ENFERMÉS DEHORS (2006)
Albert Dupontel
Par Jean-François Vandeuren
La retenue et le bon goût sont des termes qui ne font visiblement
pas parti du vocabulaire d’Albert Dupontel. Les productions de
ce dernier sont cacophoniques et accumulent les effets de style tapageurs
à un rythme effréné. Dupontel est conscient de
ses actes, mais il continue d’assommer le spectateur de ses idées
saugrenues, sadiques et un tantinet illogiques sans le moindre remord.
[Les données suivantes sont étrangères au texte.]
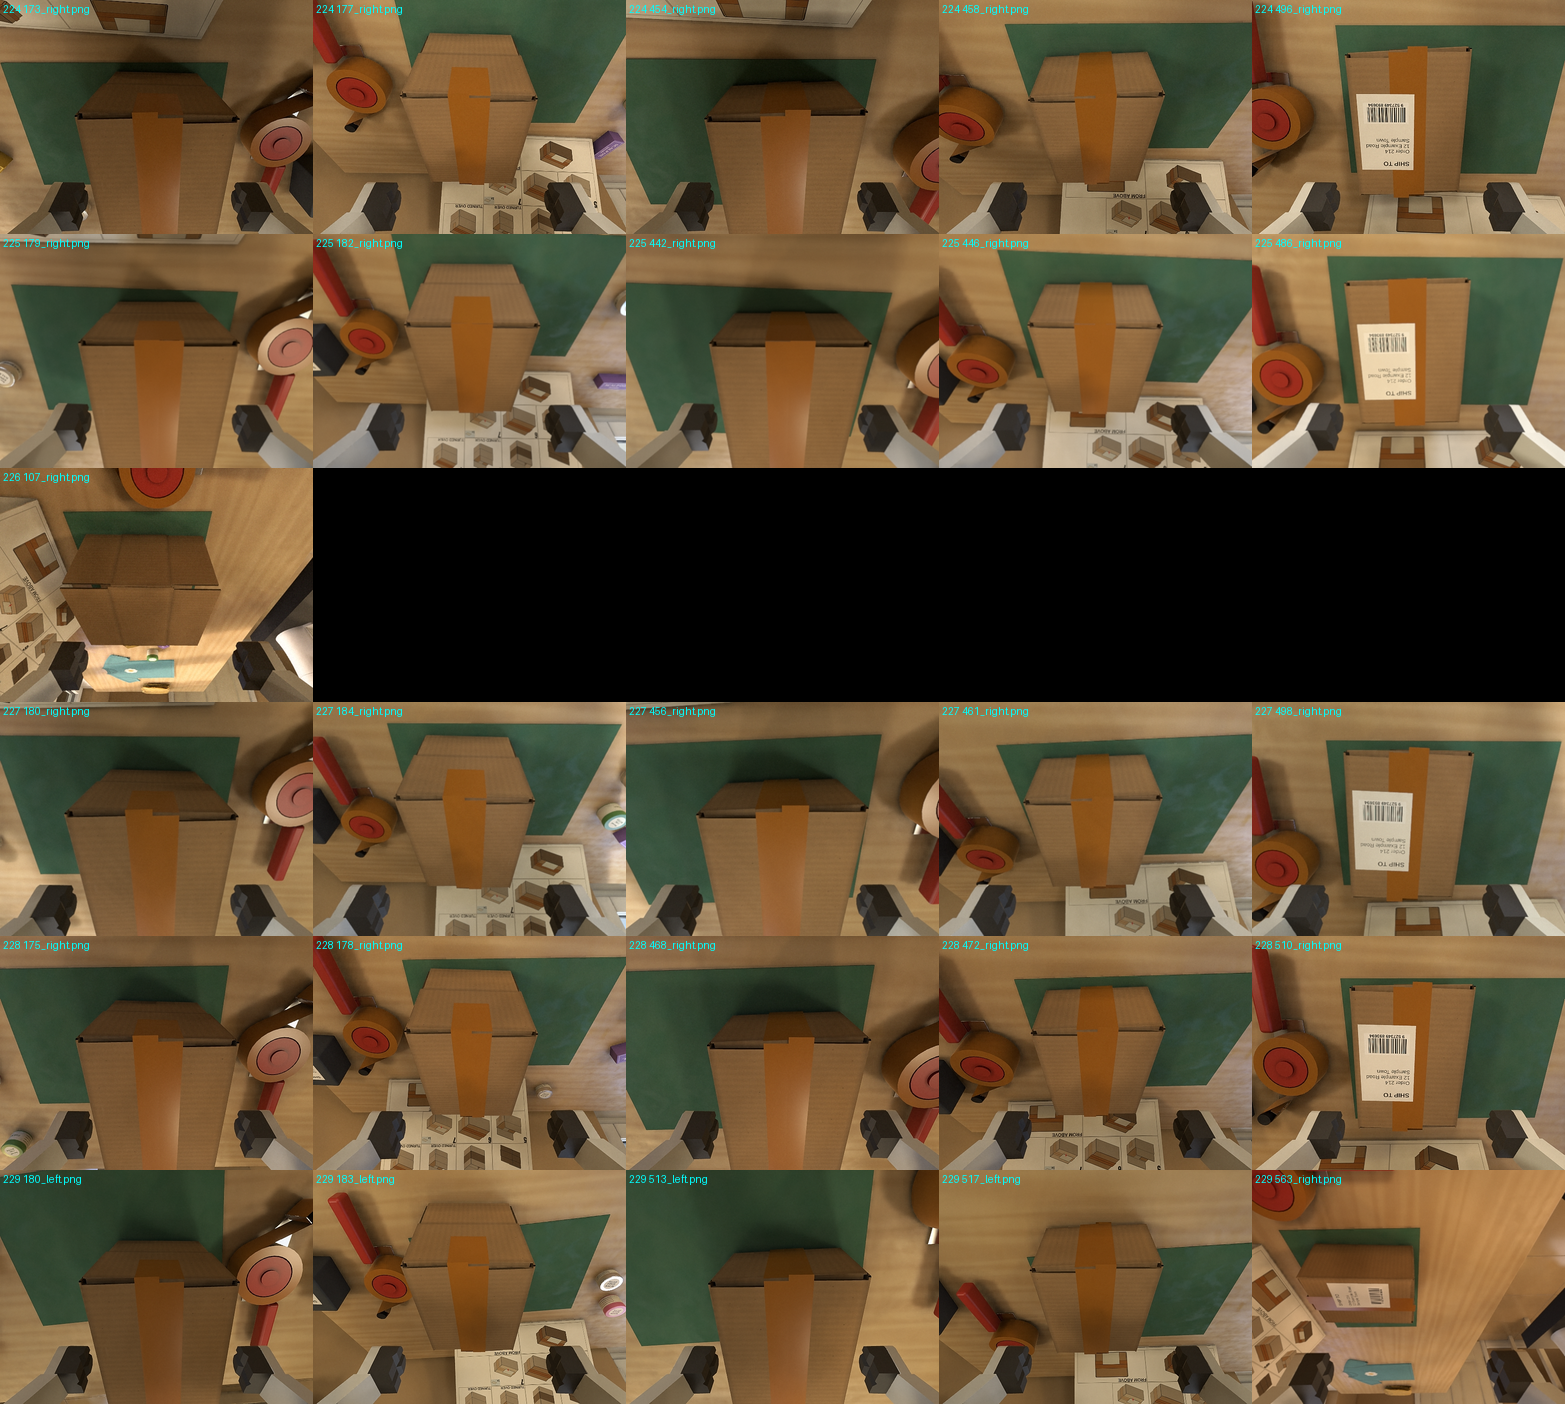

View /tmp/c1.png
La désinvolture et le je-m’en-foutisme parfaitement assumés
de l’auteur sont pourtant exécutés dans les règles
de l’art et alimentent une ligne de pensée bien précise
à laquelle le réalisateur français reste toujours
fidèle. Enfermés dehors possède ainsi
tous les attributs du scénario classique auquel l’imaginaire
tordu de Dupontel nous a habitués, même que ce troisième
long-métrage ne présente aucun signe d’assagissement,
au bonheur des uns et au grand malheur des autres. Le cinéaste
poursuit donc sa route tout en demeurant beaucoup plus enclin à
l’accélération qu’au freinage chaque fois
qu’il semble sur le point de perdre la maîtrise de son nouveau
bolide.
Comme son titre l’indique, le terrain de jeu d’Albert Dupontel
dans Enfermés dehors est la rue. Ce dernier met en scène
cette fois-ci la révolte de diverses figures marginales face
à un système de valeurs sur le déclin. Le cinéaste
y campe une sorte de Charlot sur l’acide qui se joindra à
la bonne cause le jour où il récupérera par hasard
l’uniforme d’un policier venant tout juste de mettre fin
à ses jours. Sa première mission consistera à venir
en aide à une ancienne star de l’industrie porno dont la
fille est retenue prisonnière des griffes de ses beaux-parents.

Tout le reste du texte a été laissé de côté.